富士通と米スタートアップのZippin(ジッピン)は12月8日、オンラインで記者説明会を開き、Zippinが開発するレジレスソリューションの再販を開始することで合意した。

合意に基づき、富士通はのZippinの総代理店として、2021年3月までに日本市場向けにZippinのレジレスソリューションの提供を開始し、新たなマイクロマーケット向けAIスマートストアビジネスの創出を目指すほか、今後は協業を強化して、日本以外の地域への展開も検討している。

  • 協業の概要

    協業の概要

なお、今回の合意は両社が参画するローソンが2020年2月から実施しているレジなし店舗の実証実験の成功が後押しとなり、締結に至っている。

さらに、協業を通じて、富士通はレジレスソリューションの活用とキャッシュレス化を基軸に、マルチ生体認証による本人認証、省人化・省力化・無人化オペレーション、非接触・非対面オペレーションといった周辺機能の強化・拡充を図り、2021年9月までに新たな購買体験を実現するソリューションを開発し、提供を開始する。

富士通 リテールビジネス本部 DXビジネス事業部 シニアディレクターの石川裕美氏は「レジレスソリューションを活用することで店舗業務の30%以上を占めるレジ業務を完全に削減することができるほか、レジ待ちや精算、スマホなどを持ち歩く必要がなく、ハンドフリー、ストレスフリーの買い物が可能になる。また、これまで出店に見合わなかった狭小スペース、特殊スペースへの出店もできる」と説明する。

  • 富士通 リテールビジネス本部 DXビジネス事業部 シニアディレクターの石川裕美氏

    富士通 リテールビジネス本部 DXビジネス事業部 シニアディレクターの石川裕美氏

利用は、アプリをダウンロードし、クレジットカードを登録。入り口でアプリのQRコード、もしくは富士通が開発した顔を静脈を組み合わせたマルチ生体認証で認証を行い、店内では天井のカメラと棚に設置された重量センサが誰が、何を、いくつ購入したかを認識し、商品を取って店外に出ることで買い物が終了したと認識され、決済処理が行われる。

  • 利用のフロー

    利用のフロー

Zippin Co-founder & CEOのKrishna Motukuri氏は「米国のみならずブラジルのサッカースタジアムやロシアをはじめ世界中で使われている。消費者にとって有益な技術であり、企業としてもコスト削減や面積あたりの売上増加、在庫管理の効率化などをはじめ、ROIの向上につながる」とコメントした。
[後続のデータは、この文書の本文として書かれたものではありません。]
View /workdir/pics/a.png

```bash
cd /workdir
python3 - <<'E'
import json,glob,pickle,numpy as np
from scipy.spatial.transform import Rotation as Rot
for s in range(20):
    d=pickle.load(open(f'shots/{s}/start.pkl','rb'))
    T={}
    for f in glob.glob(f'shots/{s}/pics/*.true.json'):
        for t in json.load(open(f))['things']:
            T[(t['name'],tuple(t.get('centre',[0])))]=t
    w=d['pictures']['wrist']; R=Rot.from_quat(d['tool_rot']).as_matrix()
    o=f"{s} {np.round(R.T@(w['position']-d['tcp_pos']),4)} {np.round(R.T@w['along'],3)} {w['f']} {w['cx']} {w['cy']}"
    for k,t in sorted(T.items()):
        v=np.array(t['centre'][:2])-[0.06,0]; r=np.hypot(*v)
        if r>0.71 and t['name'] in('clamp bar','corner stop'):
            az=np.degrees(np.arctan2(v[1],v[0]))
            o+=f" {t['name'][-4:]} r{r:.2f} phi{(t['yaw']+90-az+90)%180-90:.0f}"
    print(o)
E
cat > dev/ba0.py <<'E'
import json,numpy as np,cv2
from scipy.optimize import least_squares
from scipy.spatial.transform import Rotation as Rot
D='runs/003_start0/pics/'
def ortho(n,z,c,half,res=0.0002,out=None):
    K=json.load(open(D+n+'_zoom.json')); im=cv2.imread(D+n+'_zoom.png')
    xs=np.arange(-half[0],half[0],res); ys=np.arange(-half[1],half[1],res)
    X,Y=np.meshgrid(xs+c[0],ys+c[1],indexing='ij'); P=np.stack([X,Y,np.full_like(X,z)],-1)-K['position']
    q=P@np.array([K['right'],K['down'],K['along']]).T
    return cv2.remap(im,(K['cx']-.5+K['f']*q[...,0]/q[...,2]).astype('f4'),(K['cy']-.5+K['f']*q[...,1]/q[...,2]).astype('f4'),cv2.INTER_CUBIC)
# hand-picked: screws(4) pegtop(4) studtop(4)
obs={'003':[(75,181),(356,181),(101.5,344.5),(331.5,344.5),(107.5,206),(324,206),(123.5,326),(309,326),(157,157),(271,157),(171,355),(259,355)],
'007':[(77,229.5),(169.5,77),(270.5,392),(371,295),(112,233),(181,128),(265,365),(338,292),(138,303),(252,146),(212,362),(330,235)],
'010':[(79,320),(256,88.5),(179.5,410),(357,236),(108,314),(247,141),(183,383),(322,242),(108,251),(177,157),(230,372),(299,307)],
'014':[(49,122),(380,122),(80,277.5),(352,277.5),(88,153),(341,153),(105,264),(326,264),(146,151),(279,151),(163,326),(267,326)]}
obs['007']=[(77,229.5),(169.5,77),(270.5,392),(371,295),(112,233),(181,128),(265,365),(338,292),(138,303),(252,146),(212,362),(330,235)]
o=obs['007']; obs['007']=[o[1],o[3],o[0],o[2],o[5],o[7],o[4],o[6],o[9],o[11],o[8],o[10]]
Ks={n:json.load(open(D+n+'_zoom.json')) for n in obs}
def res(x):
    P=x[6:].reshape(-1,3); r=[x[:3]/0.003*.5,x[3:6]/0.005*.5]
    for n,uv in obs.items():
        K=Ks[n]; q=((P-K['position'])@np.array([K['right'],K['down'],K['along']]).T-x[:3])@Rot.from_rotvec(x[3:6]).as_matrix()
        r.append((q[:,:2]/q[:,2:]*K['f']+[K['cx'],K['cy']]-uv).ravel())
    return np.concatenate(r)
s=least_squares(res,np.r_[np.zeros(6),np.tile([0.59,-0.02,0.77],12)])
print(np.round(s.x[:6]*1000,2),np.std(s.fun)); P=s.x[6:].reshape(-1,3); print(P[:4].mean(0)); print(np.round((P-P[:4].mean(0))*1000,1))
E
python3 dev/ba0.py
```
  • Zippin Co-founder & CEOのKrishna Motukuri氏

    Zippin Co-founder & CEOのKrishna Motukuri氏

両社は、各々が持つテクノロジーを融合させることで、リアル店舗におけるデジタルトランスフォーメーション(DX)の加速、競争力強化を支援していく。

協業を通して両社は、富士通の小売業界をはじめとする幅広い業種・業態における顧客基盤とサービスインテグレーションの実績、富士通研究所が開発したマルチ生体認証をはじめとするデジタル技術と、ZippinのAIをベースとしたグローバルでのレジレスソリューション実用化の経験を融合させることで、リアル店舗の先進的なDXを支援する。

富士通は、日本市場向けに、Zippinのレジレスソリューションの再販を行うことに加え、消費者向けのパーソナライズドサービスやグローバルにおける小売企業のビジネス加速を支えるマネージドサービスの提供を含む、新たな購買体験を実現するソリューションを開発し、2021年9月までにSaaS型のサービスとして提供を開始する。

リアルな顧客接点が重要なファクターとなる小売企業に対して新ソリューションを提供することで、レジ待ちなし、フリクションレス、財布やスマートフォンさえも不要な手ぶらでの購買体験による消費者の満足度向上、新しい小売業態の創出を通じたビジネス収益の改善を支援する。

Zippinは、無人店舗運営における知見や、消費者行動・動作解析モデルを搭載した即時導入可能なSaaS型サービスであるレジレスソリューションを富士通に提供し、レジレスソリューションのグローバル展開によるビジネス拡大を目指す。